Мне стало обидно. Я надул губы и вышел на двор. А когда через несколько минут снова вошёл в хату, бабушка Даша сидела перед устьем топящейся печи, расчёсывала на одну сторону деревянным гребнем свои длинные полуседые волосы, и я увидел, что из глаз у неё текут розовые в отблесках огня слёзы. Я подошёл к ней тихо сбоку и уткнулся лбом в её плечо. Бабушка утёрла тыльной стороной ладони лицо, перестала расчёсывать голову и прошептала:
– И колы вжэ воны прыйдуть, Господи?
И вот теперь вижу, что какие-то военные пришли, и догадываюсь, что это и есть те н а ш и, о которых ночью вздыхали и шептались женщины. Но откуда мне знать, что это точно н а ш и, если среди них нет ни моего отца, ни дяди Бори с дядей Ефимом?
Вот я и не спешу спускаться вниз.
Очень уж мне помнится, как я впервые увидел немцев. Дело тоже было утром. Я проснулся и услышал сквозь занавесочку непонятную речь в хате. Слова были какие-то неприятно громкие, дребезжащие. То и дело они звякали друг о дружку как порожние вёдра.

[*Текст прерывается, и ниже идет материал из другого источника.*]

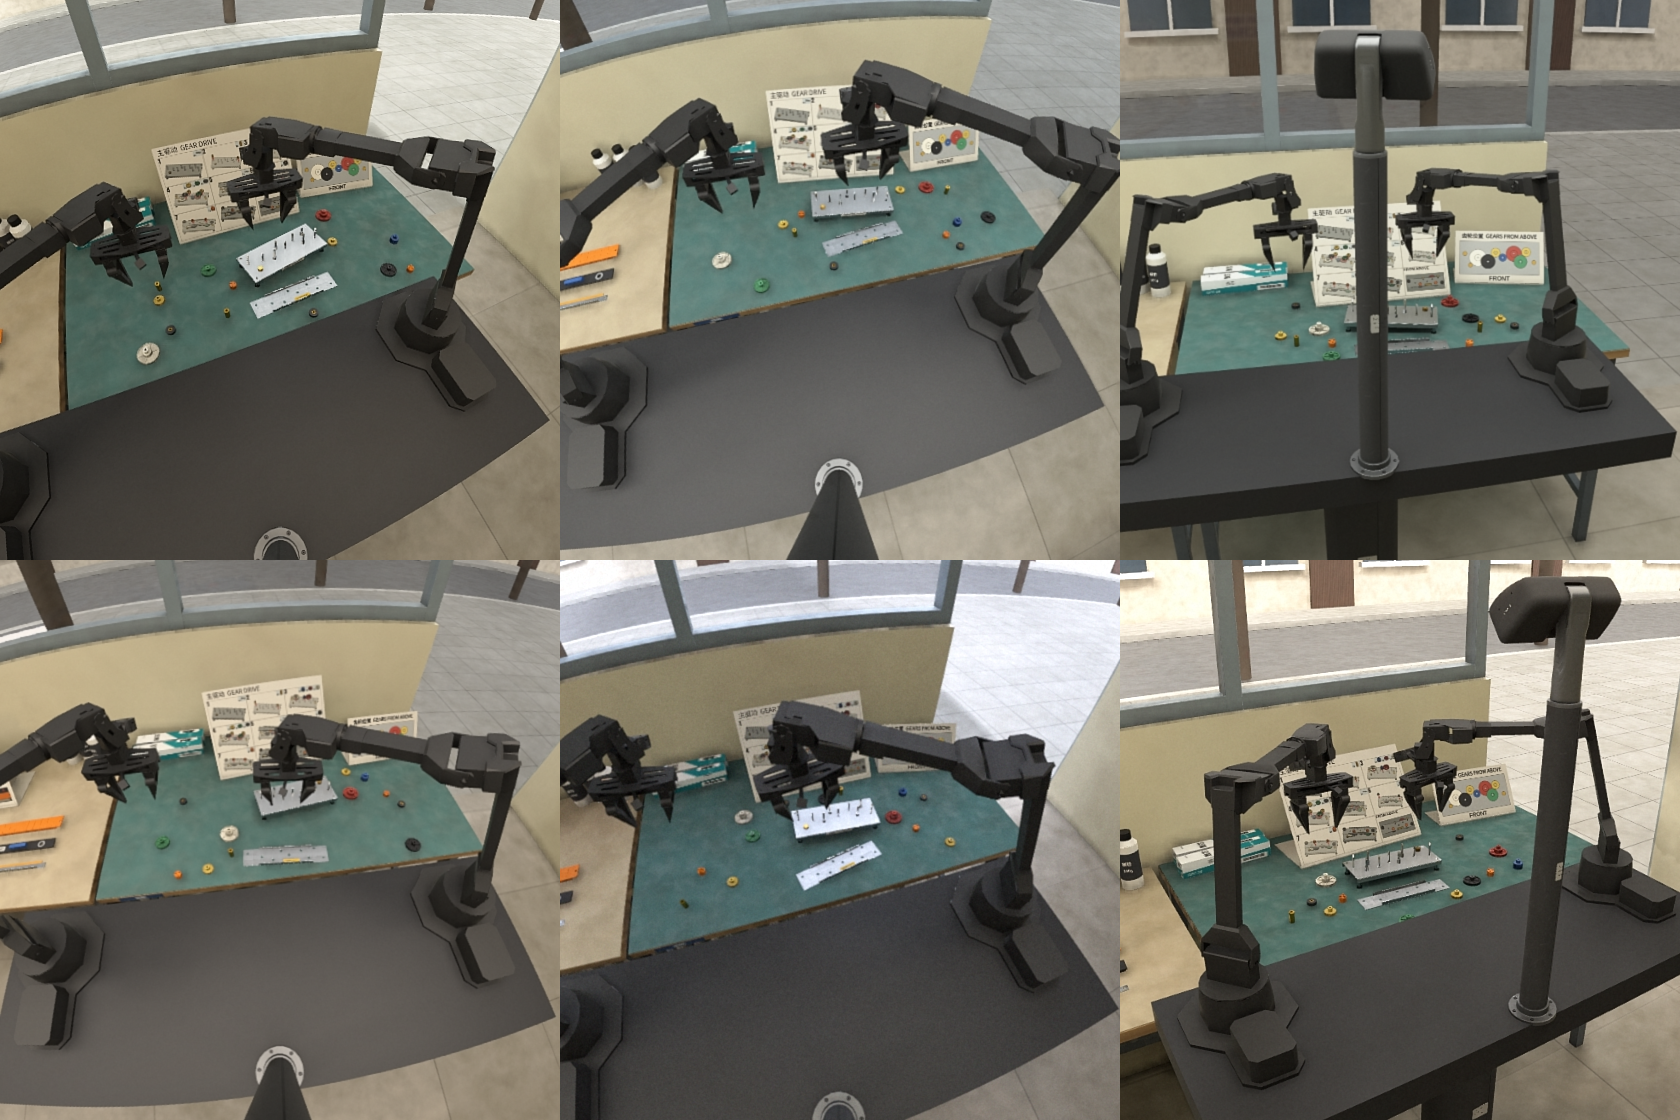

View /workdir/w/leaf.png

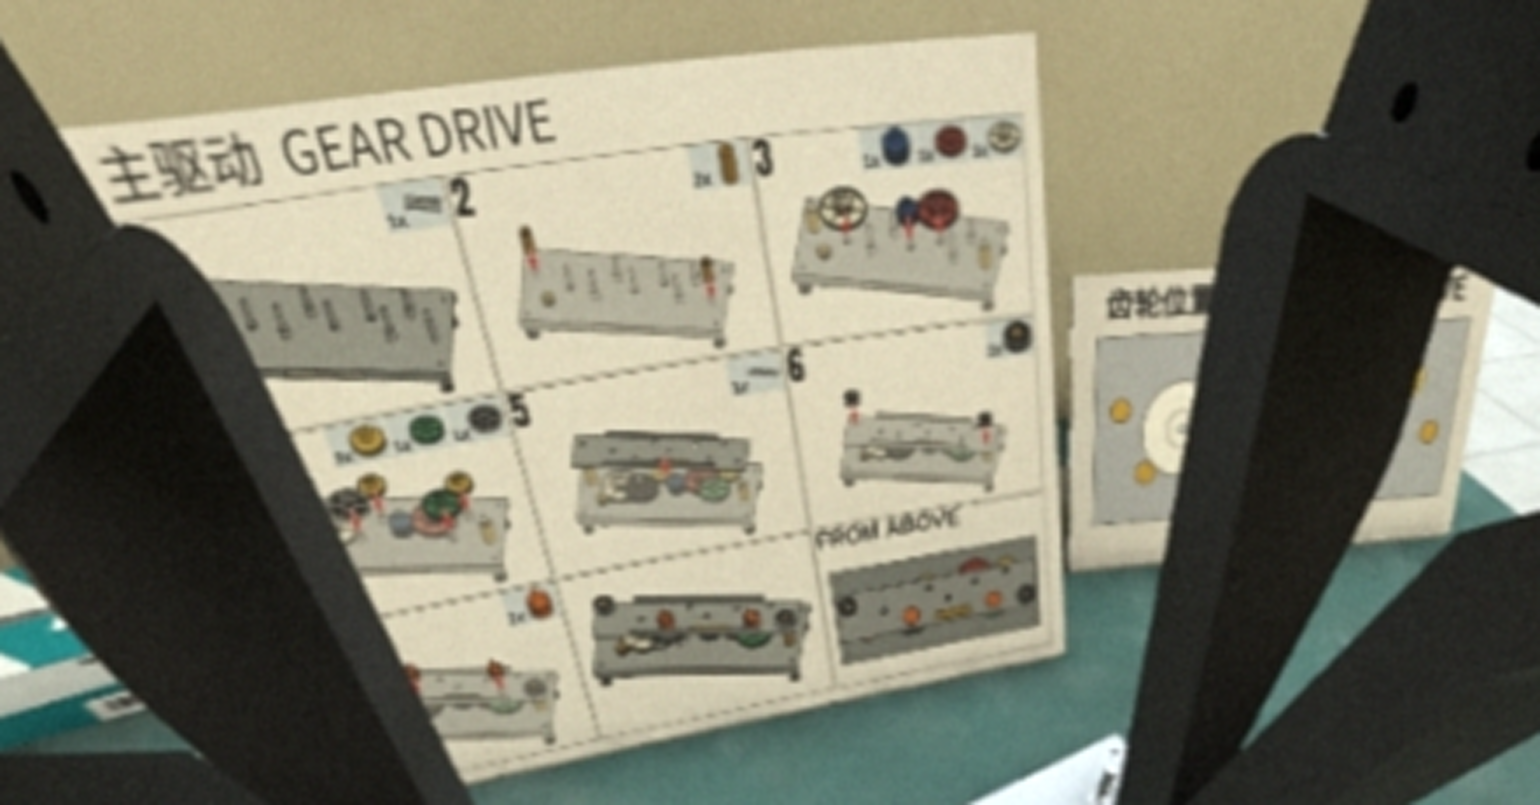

Я зашевелился. Мне хотелось разглядеть, кто там такие. В щель между трубой и занавеской я увидел, что у противоположной стены комнаты сидят на лавках несколько голых по пояс мужчин и что-то сосредоточенно рассматривают в своих зелёных гимнастёрках. Не знаю, что меня больше поразило,– это копошение пальцами в одеждах или то, что они в чужом доме сидели, совершенно этого не стесняясь, полуголыми.
Тут прямо передо мной возникло как-то сбоку лицо бабушки Даши. Тихо, но строго, будто торопясь, она прошептала мне:
– То нимци… Не лизь до ных…бо в ных воши.
Тут-то я сообразил, чем это они занимались. Выискивали в своих рубашках и давили ногтями… вшей!
У нас в Фёдоровке когда кто из детей говорил другому: «Эй, вшивый!» – это считалось страшным оскорблением. До слёз, до драк доводила брошенная сгоряча кличка. А вот же – сидят взрослые полуголые дядьки, громко галдят, пересмеиваются и, не теснясь ни друг друга, ни нас, живущих в этой хате, выщёлкивают из своей одежды вшей!..
…То первое, уже почти трёхлетней давности, знакомство с немцами и тот бабушкин запрет не лезть к ним, так на меня подействовали, что я и теперь, при виде находящихся в хате военных, вовсе не спешу спускаться вниз.
Но вот, похоже, мою макушку, торчащую на печи, замечает один из них. У него светлые, как ржаная солома, прямые волосы. Он красивым движением шеи отбрасывает их со лба, улыбается мне и спрашивает:
– Эй! А ты чего там, на целый день залёг? Петушок пропел давно… Уж не захворал ли ты, дружище?
– Ни, – набычиваюсь я.
– Ни?.. Вот и молодец! Тогда давай, спускайся! – он протягивает руки к лежанке. – Прыгай прямо ко мне.
– Ни, – я отползаю от края.
– Опять «ни»? Ну, почему же? – удивляется он, продолжая улыбаться во все зубы.
И тут я хмурюсь ещё больше и выпаливаю:
– Бо в тэбэ воши!
От неожиданности он забывает отбросить назад свои светлозолотые рассыпчатые, будто совсем недавно высушенные после мытья волосы. Они закрывают ему лоб, брови, но всё равно я вижу, как он густо краснеет.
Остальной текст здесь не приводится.